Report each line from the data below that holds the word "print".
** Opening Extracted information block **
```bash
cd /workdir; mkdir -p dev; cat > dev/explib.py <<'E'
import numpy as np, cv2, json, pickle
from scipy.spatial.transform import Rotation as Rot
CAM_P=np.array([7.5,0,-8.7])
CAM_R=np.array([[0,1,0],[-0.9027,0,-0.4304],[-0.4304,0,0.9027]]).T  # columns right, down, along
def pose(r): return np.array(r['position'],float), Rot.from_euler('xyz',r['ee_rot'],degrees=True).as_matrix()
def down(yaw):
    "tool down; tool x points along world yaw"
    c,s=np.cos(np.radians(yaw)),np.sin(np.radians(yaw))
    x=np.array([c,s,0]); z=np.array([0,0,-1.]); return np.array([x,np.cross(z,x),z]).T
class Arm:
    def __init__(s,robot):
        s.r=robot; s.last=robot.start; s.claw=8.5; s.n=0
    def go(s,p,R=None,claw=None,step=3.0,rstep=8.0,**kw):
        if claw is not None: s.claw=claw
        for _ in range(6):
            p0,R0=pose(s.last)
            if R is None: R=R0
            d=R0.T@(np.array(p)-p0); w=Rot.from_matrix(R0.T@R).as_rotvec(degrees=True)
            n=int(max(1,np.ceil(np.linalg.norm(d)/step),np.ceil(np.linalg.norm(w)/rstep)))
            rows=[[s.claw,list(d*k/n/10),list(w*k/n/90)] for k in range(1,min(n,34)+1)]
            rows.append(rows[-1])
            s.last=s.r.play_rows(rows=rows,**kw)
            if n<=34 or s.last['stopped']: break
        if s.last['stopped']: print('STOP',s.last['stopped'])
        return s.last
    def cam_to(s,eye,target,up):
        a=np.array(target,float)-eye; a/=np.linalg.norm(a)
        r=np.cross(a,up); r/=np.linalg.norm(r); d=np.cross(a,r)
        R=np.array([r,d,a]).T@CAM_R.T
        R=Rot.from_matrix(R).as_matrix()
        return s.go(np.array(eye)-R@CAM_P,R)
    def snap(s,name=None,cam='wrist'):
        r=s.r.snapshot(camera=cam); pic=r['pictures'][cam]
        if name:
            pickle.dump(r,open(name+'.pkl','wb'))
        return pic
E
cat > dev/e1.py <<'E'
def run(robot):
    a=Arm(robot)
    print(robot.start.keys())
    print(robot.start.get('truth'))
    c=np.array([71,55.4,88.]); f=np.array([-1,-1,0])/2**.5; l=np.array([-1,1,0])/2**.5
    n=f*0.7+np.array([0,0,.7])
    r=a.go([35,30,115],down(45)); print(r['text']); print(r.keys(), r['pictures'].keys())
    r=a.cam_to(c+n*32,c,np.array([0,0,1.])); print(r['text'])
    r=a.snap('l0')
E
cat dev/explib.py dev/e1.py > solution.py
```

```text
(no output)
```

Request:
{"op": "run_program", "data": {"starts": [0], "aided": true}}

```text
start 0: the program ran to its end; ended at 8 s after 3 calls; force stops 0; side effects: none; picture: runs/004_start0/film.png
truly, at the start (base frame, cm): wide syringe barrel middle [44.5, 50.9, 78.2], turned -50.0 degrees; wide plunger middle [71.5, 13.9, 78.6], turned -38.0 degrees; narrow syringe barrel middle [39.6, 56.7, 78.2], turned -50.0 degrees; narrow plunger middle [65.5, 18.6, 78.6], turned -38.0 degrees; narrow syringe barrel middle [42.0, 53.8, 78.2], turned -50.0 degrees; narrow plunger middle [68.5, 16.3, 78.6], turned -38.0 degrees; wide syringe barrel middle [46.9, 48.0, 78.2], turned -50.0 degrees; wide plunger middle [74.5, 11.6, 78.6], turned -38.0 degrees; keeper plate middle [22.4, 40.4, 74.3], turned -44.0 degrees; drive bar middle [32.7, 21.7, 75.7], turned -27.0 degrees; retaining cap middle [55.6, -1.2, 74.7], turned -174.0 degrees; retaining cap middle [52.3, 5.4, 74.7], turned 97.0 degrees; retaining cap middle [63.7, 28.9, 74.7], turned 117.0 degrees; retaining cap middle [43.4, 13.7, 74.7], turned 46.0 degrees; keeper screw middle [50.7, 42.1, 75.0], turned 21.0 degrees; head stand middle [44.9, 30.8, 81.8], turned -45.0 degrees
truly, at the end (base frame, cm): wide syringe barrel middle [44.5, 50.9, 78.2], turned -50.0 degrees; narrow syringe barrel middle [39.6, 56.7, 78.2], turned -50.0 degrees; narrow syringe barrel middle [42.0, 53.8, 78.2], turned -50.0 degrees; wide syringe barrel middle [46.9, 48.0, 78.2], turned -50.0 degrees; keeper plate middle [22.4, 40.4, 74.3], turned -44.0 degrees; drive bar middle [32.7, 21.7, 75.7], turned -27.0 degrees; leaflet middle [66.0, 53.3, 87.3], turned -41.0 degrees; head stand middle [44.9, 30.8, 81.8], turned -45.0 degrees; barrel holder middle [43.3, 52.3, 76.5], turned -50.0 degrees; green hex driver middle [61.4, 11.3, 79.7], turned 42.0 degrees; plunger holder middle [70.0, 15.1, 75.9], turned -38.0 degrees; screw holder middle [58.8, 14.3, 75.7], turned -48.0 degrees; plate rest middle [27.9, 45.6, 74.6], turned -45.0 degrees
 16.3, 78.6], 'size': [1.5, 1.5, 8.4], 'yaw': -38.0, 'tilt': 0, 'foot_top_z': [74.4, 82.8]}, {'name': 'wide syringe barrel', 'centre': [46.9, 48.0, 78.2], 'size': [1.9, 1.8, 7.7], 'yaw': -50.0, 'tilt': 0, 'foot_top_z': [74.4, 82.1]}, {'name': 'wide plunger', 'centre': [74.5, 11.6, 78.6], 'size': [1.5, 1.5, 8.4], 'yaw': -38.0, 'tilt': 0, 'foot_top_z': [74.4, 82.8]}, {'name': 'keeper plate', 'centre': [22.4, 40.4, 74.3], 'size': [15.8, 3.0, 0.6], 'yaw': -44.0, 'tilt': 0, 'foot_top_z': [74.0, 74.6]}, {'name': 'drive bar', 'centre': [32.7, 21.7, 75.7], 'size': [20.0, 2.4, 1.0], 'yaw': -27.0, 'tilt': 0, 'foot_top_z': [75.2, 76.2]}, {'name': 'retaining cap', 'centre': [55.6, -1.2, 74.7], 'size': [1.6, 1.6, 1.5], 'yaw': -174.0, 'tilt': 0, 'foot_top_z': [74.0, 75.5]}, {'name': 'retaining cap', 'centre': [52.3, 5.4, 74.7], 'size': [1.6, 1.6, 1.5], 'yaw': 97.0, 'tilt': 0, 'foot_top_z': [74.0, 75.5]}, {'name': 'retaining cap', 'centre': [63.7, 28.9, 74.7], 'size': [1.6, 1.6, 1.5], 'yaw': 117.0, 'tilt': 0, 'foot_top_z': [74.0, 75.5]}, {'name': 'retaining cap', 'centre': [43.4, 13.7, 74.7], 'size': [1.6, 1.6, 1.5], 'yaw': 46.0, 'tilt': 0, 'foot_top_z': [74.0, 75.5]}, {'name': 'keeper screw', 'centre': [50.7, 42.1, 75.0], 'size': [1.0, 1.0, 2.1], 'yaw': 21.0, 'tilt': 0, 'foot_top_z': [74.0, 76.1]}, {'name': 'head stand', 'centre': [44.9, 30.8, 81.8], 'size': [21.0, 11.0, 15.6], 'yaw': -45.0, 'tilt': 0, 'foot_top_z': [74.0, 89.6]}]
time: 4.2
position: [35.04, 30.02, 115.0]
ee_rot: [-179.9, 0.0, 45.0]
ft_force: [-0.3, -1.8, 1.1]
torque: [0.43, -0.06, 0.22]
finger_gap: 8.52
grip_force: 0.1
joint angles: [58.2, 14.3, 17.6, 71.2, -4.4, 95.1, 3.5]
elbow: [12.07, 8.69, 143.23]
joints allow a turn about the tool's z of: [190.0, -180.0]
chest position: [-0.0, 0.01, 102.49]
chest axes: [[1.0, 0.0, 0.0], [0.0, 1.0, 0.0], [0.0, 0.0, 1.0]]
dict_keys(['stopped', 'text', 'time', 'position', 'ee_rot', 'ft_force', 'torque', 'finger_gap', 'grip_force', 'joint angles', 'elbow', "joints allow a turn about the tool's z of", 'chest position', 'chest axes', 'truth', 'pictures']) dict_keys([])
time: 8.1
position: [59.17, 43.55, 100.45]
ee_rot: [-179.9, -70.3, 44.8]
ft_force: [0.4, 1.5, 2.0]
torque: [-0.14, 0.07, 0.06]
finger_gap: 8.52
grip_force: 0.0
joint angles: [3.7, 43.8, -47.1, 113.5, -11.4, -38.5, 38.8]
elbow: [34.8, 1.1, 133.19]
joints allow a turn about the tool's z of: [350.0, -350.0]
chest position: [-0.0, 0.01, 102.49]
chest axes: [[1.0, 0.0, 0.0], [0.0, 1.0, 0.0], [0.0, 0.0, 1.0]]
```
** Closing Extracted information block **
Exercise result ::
        if s.last['stopped']: print('STOP',s.last['stopped'])
    print(robot.start.keys())
    print(robot.start.get('truth'))
    r=a.go([35,30,115],down(45)); print(r['text']); print(r.keys(), r['pictures'].keys())
    r=a.cam_to(c+n*32,c,np.array([0,0,1.])); print(r['text'])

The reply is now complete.